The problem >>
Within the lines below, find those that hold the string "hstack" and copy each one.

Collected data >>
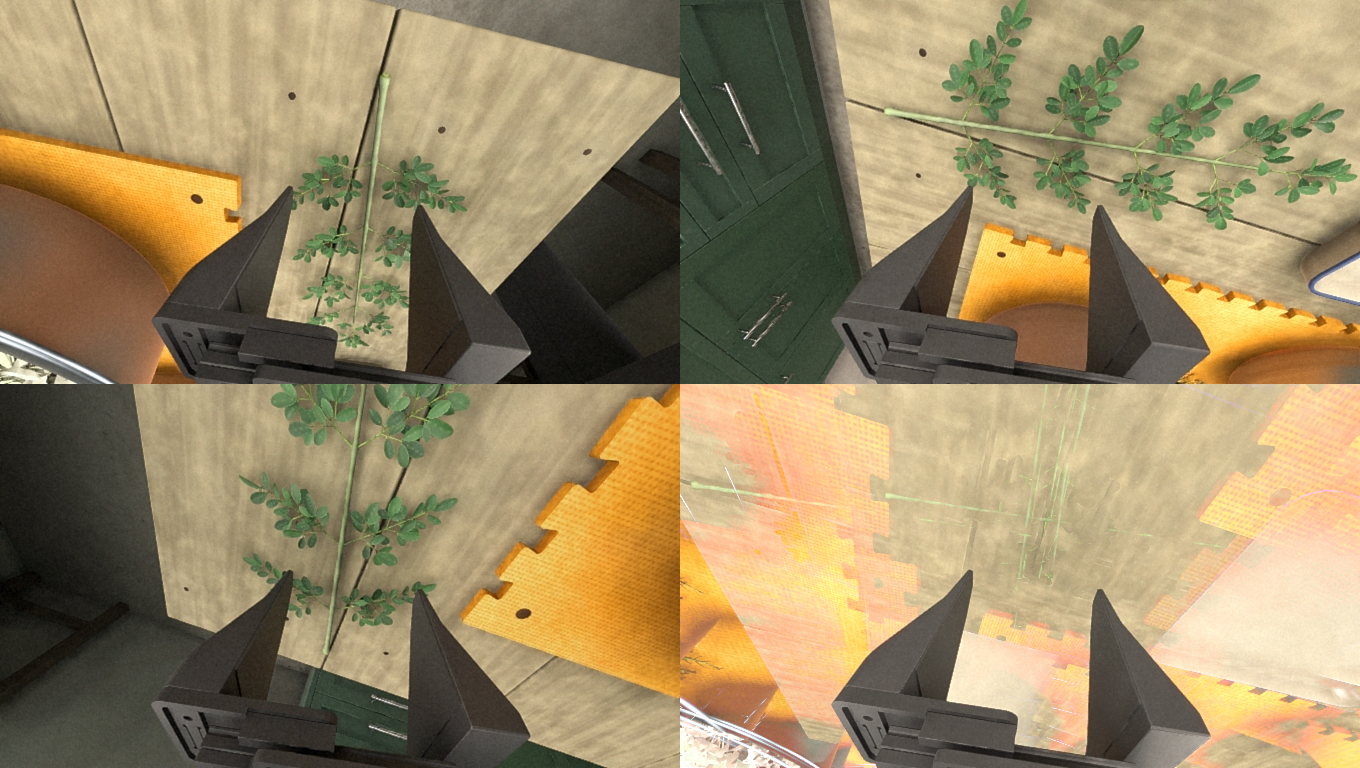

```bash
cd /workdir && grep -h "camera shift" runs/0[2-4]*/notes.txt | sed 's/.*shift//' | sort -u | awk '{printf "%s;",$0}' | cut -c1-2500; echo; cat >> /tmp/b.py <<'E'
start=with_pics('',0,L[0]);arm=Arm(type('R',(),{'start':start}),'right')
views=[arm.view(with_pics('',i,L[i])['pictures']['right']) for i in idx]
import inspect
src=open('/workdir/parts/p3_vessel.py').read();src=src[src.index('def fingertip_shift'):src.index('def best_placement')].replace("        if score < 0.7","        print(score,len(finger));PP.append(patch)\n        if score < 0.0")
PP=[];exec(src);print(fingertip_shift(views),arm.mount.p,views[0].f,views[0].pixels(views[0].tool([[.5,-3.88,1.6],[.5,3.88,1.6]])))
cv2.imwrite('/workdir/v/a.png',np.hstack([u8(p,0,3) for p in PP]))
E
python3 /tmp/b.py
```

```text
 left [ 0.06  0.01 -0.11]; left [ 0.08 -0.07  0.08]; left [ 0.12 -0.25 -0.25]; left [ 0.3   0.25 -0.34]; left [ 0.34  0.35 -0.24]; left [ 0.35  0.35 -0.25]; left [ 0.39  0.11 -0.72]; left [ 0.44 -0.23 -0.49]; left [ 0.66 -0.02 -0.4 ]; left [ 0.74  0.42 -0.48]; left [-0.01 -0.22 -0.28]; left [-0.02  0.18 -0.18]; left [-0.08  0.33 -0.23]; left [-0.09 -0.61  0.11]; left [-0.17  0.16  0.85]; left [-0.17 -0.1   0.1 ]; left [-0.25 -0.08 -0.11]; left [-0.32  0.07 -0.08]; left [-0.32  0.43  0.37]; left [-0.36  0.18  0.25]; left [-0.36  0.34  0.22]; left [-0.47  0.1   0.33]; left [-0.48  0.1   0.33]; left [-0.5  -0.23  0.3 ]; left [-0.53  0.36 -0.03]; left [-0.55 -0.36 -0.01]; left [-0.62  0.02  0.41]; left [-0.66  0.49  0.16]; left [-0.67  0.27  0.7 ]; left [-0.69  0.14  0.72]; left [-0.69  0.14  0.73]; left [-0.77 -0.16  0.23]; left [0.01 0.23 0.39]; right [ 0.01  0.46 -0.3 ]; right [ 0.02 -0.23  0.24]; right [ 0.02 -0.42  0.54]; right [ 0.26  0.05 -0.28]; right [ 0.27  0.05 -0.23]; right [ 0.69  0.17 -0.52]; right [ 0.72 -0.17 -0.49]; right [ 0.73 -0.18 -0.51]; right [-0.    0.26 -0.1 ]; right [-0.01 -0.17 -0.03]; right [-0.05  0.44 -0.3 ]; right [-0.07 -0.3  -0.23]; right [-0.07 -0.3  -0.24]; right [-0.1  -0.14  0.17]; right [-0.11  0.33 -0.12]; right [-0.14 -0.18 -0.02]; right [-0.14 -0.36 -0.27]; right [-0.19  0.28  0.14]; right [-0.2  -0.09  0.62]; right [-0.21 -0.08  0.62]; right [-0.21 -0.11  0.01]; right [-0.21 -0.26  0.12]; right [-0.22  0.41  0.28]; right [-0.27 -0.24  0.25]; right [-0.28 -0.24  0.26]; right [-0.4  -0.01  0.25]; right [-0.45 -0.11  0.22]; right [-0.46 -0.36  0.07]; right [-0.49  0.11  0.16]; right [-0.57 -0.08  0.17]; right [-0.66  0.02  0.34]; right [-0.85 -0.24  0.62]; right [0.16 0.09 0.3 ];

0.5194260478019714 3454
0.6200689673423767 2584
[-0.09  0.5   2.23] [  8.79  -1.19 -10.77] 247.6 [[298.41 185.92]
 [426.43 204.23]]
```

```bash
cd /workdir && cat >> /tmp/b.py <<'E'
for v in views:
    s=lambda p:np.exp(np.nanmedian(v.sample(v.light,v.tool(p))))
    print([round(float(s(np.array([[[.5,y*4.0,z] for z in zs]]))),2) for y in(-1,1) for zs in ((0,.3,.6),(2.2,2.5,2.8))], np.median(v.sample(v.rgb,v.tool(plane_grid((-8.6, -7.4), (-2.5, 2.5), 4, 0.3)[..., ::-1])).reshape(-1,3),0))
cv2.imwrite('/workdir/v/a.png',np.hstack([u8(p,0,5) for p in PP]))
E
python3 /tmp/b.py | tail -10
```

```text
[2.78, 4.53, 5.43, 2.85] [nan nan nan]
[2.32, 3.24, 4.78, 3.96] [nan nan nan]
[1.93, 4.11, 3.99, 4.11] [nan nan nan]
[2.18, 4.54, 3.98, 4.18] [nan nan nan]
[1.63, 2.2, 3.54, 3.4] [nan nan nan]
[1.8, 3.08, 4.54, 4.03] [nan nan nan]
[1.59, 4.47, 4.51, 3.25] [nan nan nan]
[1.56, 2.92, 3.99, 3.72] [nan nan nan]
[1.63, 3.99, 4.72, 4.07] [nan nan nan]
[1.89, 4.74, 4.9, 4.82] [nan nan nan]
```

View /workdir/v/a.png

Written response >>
cv2.imwrite('/workdir/v/a.png',np.hstack([u8(p,0,3) for p in PP]))
cv2.imwrite('/workdir/v/a.png',np.hstack([u8(p,0,5) for p in PP]))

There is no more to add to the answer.